A brewer would never neglect their brews without a system for handling pressure release, and we should never neglect the health of our development by not setting up regular opportunities for stress release and recovery.
Through trial and error I have found three activities that faithfully bring me back to myself, releasing the pressures of stress, fear, adversity, and fatigue.
They are
- spending time in nature,
- practicing violin,
- and meditating.
When I’m neck deep in the complexity of a school semester, I know I can find solace walking in the woods, giving my undivided attention in a practice room, and sitting silently with myself. Furthermore, I know that setting up times in advance to be outside, practice undisturbed, and meditate will guarantee the steady release of pressure required to keep me healthy.
Looking forward, as I transition more and more into the professional suzuki violin teacher I want to be, it is important I also plan to incorporate these ‘airlocks’ into the fabric of my life.
Nature, practice, and meditation can be the foundation of my life if I choose to make them the foundation. I want to live as often and as deeply in nature as possible, which has led me to a national park every year and to find an unblemished property to build my own dwelling on. I am pursuing a graduate degree in violin performance and violin pedagogy, which requires I spend time daily with my instrument.
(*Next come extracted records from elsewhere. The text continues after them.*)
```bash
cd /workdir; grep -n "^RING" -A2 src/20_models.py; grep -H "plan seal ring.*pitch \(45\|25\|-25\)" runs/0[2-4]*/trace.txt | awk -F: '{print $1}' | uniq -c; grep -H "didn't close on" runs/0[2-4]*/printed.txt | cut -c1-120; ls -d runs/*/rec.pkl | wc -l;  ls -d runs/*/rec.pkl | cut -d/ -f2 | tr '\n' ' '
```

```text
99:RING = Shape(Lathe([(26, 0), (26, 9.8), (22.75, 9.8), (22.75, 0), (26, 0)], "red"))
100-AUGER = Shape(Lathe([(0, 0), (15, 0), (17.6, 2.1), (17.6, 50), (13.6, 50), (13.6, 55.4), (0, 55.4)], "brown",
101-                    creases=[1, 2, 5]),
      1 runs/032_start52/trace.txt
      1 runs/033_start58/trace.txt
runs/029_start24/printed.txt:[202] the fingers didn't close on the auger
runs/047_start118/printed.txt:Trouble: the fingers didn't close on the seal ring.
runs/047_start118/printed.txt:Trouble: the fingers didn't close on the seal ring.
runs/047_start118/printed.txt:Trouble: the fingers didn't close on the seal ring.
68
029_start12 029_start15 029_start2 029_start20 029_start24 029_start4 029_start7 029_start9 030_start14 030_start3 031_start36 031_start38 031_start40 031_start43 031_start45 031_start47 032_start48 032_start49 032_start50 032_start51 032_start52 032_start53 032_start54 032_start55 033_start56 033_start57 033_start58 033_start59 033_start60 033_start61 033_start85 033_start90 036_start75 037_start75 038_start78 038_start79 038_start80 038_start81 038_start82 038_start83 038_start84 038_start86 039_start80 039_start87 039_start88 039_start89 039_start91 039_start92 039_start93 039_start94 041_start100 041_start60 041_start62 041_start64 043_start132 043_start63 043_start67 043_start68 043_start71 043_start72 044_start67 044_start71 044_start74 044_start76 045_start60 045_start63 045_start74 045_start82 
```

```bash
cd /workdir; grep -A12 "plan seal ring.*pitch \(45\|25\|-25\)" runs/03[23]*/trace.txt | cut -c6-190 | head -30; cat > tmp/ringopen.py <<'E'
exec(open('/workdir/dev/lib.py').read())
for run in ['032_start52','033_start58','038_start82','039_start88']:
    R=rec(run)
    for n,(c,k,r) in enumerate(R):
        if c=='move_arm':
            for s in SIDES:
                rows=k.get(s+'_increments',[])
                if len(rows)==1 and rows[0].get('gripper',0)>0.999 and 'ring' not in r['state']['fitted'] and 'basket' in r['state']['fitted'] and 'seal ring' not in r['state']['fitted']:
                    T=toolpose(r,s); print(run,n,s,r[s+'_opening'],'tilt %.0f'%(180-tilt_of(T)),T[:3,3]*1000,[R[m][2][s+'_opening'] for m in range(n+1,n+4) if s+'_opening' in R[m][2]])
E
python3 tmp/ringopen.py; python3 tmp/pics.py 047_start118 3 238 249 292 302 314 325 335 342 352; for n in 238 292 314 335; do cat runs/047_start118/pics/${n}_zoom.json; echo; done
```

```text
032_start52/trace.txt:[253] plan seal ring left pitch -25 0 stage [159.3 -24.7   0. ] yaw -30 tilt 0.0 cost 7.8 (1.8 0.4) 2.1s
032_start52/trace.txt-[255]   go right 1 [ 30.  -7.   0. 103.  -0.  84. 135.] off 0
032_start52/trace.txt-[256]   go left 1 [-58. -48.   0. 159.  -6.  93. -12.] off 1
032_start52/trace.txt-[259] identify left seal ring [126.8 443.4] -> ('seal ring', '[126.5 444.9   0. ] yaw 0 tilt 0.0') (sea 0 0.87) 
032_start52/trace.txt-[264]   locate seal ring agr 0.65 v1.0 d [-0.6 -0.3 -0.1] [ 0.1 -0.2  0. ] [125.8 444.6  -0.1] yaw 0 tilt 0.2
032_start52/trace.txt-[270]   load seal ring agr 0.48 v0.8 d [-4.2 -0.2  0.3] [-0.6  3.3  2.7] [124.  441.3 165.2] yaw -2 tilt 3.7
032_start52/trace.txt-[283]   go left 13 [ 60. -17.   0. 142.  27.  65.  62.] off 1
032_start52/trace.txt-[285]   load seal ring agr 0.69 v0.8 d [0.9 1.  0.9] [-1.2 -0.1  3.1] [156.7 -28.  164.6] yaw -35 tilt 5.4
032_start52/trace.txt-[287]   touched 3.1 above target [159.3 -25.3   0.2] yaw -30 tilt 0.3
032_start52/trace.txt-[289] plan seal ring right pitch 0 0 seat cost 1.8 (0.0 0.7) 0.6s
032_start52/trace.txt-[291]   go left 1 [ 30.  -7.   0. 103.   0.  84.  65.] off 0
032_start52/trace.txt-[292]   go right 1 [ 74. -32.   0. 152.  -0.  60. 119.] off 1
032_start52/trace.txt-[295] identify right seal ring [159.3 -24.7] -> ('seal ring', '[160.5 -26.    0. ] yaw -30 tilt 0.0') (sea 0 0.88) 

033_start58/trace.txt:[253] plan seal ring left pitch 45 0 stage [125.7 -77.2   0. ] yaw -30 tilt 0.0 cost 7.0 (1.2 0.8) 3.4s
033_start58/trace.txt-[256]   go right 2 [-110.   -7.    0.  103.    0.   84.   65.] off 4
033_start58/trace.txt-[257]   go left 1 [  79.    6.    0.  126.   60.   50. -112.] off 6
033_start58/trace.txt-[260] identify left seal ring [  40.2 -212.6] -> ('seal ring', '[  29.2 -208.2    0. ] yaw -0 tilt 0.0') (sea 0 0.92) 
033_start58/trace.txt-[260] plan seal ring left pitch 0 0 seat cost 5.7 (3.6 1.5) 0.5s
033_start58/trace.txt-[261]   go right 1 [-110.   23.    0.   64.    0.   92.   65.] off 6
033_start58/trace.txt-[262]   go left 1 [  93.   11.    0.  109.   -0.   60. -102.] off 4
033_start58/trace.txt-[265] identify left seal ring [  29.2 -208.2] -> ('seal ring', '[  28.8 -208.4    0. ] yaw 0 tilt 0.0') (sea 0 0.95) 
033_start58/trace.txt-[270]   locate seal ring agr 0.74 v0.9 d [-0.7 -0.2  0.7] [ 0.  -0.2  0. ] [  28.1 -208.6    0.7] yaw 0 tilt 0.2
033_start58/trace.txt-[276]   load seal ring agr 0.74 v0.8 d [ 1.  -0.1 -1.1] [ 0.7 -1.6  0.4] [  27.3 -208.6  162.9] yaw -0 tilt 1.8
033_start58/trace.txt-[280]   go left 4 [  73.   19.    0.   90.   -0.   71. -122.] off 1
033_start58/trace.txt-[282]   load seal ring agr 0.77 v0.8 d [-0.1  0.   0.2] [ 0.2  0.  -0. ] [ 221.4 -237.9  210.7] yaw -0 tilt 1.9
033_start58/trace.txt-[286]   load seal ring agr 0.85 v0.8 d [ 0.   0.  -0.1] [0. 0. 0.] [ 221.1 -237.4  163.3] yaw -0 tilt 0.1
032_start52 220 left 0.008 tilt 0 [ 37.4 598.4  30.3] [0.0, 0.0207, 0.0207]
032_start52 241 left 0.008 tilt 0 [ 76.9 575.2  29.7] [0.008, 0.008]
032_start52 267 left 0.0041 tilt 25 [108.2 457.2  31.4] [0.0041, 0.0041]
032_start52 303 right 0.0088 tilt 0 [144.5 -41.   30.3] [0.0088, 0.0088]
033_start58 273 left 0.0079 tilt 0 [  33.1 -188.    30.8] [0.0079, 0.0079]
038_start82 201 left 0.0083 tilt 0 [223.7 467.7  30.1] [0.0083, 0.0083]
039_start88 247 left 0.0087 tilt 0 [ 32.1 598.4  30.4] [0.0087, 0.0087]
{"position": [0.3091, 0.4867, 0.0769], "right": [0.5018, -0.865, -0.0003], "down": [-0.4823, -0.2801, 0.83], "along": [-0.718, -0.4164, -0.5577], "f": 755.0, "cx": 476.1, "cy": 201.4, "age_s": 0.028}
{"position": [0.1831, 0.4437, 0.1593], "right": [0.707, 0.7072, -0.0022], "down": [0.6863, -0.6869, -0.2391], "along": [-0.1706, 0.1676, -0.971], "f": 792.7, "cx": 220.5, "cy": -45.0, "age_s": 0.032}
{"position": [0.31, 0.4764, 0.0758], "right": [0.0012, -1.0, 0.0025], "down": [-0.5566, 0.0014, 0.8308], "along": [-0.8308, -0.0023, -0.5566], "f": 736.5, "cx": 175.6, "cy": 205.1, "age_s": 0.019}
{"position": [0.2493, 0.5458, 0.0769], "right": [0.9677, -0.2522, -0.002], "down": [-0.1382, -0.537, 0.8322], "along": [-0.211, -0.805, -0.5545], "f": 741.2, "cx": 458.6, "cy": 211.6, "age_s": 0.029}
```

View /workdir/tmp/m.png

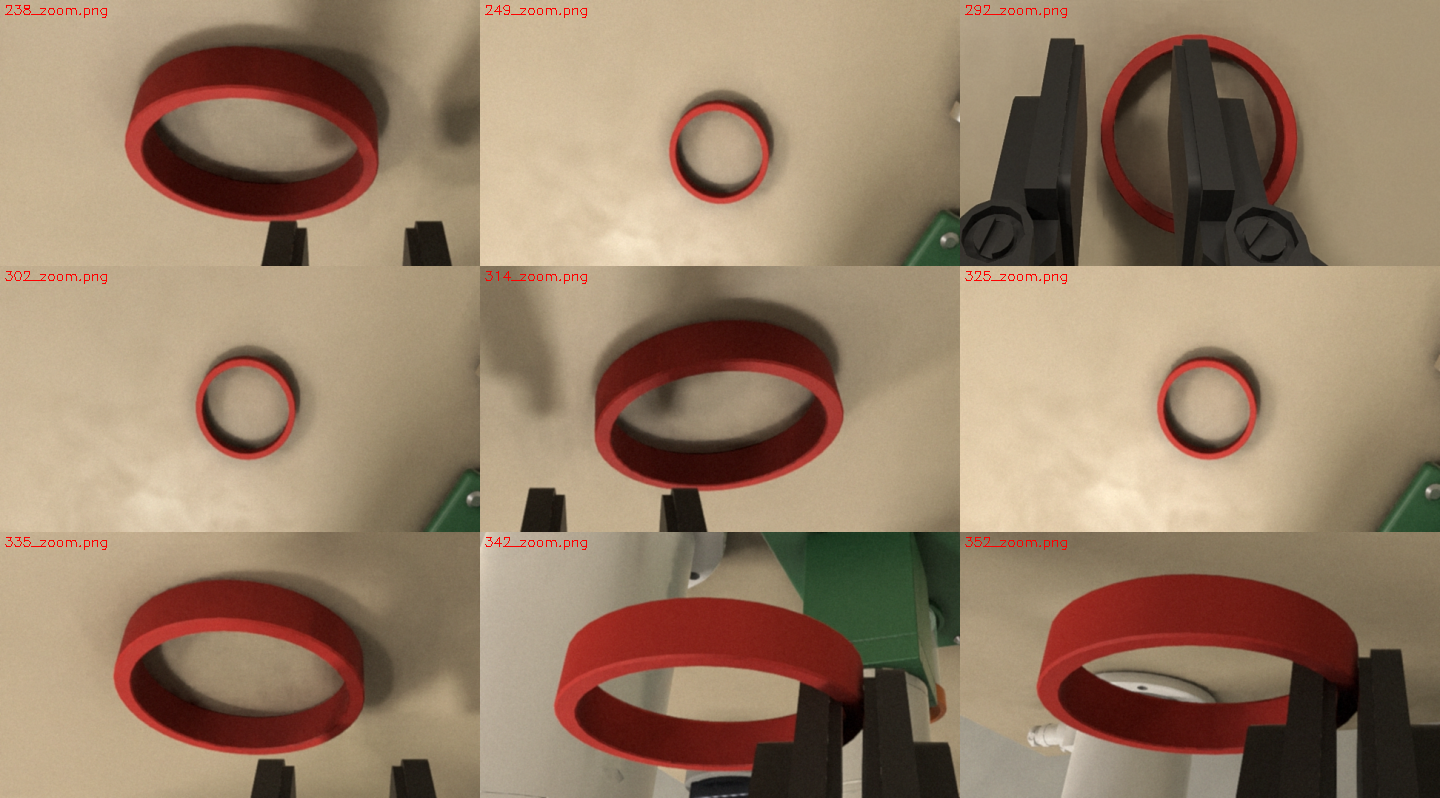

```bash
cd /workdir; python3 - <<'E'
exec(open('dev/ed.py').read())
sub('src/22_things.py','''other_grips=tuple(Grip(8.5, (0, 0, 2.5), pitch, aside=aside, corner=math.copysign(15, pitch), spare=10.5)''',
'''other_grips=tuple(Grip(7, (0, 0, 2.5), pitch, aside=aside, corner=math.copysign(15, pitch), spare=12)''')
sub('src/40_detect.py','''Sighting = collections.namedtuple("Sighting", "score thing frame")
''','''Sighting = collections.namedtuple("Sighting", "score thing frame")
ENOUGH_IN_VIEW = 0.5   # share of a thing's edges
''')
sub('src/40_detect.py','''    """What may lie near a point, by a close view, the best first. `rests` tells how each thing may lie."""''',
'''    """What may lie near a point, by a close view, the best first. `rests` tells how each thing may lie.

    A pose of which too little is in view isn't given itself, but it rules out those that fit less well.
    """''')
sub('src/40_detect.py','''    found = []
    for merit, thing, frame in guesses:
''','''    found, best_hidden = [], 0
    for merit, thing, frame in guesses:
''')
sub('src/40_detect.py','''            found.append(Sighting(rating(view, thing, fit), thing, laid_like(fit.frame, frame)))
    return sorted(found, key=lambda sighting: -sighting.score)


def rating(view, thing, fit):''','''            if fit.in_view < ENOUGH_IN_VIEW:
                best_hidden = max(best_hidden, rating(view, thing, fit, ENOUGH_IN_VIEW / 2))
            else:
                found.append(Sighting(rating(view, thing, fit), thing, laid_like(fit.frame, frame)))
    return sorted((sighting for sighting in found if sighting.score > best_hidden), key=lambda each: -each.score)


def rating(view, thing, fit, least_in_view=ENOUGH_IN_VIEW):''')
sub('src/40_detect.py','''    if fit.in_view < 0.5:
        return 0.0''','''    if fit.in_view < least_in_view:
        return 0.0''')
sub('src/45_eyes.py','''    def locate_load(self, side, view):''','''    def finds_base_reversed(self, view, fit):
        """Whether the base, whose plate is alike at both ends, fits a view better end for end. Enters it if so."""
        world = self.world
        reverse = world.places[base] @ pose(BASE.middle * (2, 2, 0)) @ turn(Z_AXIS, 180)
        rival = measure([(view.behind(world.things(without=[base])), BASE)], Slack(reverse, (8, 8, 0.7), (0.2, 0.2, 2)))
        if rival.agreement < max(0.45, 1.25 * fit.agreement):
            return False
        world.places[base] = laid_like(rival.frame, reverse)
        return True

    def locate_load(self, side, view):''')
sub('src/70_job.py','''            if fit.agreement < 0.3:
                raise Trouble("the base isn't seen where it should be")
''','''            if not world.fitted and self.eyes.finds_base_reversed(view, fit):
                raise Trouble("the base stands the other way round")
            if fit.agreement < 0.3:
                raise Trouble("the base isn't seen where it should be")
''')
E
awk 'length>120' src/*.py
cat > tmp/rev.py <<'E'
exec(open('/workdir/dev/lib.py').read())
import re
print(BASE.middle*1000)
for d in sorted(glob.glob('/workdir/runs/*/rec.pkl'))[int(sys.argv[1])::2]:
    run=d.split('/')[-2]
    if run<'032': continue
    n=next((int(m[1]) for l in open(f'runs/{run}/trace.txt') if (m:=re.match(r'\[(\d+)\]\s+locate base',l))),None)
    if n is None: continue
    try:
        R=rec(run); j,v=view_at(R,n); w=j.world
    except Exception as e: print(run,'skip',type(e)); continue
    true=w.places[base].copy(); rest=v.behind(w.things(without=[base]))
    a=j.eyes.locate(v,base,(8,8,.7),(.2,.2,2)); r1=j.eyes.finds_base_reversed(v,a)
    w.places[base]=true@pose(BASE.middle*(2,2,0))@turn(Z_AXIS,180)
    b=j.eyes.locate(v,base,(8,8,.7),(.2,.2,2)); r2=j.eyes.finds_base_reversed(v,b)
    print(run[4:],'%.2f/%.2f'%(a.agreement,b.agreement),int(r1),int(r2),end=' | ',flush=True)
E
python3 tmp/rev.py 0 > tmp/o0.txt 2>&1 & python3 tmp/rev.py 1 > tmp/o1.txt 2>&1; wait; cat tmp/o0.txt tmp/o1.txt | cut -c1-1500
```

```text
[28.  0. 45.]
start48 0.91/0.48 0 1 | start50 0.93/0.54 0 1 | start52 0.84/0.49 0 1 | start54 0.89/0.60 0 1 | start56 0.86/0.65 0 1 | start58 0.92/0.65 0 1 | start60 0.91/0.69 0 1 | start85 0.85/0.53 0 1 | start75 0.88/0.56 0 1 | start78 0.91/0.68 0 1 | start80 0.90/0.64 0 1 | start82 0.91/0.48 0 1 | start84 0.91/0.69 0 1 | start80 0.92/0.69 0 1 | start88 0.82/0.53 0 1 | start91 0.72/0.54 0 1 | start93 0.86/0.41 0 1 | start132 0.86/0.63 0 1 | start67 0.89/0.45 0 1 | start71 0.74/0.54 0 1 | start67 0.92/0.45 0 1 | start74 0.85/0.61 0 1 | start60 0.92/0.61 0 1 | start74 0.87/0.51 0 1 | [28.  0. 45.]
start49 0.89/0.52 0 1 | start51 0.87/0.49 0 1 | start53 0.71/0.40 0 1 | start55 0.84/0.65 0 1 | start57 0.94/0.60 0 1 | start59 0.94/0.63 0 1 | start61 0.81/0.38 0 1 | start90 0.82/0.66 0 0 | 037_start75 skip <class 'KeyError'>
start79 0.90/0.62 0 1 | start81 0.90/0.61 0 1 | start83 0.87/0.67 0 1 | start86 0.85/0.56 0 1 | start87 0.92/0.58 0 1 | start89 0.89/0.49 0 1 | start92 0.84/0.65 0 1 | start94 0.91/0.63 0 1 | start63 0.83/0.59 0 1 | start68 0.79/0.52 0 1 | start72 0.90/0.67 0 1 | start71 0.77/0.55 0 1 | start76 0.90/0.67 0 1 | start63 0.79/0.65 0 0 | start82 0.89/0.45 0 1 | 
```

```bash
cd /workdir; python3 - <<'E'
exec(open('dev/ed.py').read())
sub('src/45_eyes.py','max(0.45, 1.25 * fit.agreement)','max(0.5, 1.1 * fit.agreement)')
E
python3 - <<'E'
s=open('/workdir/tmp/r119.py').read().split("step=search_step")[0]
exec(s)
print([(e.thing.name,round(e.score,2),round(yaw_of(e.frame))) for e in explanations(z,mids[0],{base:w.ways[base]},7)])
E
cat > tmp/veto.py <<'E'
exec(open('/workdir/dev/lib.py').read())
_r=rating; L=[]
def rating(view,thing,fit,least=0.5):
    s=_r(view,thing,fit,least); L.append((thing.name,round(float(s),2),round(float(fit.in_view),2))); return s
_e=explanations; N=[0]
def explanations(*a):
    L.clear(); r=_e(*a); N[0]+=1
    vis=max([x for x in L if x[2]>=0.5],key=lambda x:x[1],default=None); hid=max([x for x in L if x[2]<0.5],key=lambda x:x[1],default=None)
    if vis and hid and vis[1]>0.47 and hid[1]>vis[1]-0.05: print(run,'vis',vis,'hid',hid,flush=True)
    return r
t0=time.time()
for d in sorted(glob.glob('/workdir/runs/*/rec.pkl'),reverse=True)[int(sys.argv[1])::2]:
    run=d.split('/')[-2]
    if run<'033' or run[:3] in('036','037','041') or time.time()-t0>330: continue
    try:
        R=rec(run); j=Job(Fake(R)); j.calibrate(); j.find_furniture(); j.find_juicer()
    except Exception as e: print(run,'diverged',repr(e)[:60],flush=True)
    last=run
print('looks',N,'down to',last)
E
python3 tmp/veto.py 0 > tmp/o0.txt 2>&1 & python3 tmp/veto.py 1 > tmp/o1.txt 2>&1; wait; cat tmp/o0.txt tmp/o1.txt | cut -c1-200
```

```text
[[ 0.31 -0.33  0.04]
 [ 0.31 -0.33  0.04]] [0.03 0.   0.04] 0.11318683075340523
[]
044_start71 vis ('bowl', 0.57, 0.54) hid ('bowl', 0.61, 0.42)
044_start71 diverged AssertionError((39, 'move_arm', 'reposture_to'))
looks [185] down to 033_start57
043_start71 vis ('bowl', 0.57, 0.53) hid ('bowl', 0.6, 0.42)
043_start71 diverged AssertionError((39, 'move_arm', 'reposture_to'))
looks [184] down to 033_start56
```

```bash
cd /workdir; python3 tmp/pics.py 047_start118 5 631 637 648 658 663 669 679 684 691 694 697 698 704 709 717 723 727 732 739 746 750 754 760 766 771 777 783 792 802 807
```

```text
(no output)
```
Every day I commit myself more and more to the practice of zen, which hinges upon the art of seated meditation.
So as I look at my brewing tools, and the bowed caps of my kombucha bottles, I see the opportunity and the necessity for all of us to develop the tools of pressure release.
Yours might be grilling the perfect steak, or making homemade gifts for others, or doing social organizing. You might need to take the time to read the news every morning, or travel to a foreign country twice a year, or write a personal blog. Is journaling where you find your release? Or running? Or Netflix?
Whatever it is, figure out what revives you, what excites you, what restores you. And once you do, commit to those actions as the necessary airlocks in your life. Implement them daily, and plan your life in accordance. You will be a better Suzuki violin teacher as a result.
Take a lesson from the process of fermentation, and save your metaphorical closet floor from pent up, pressureful explosions. Plan ahead, and the bubbly, fermented nectar of life is yours.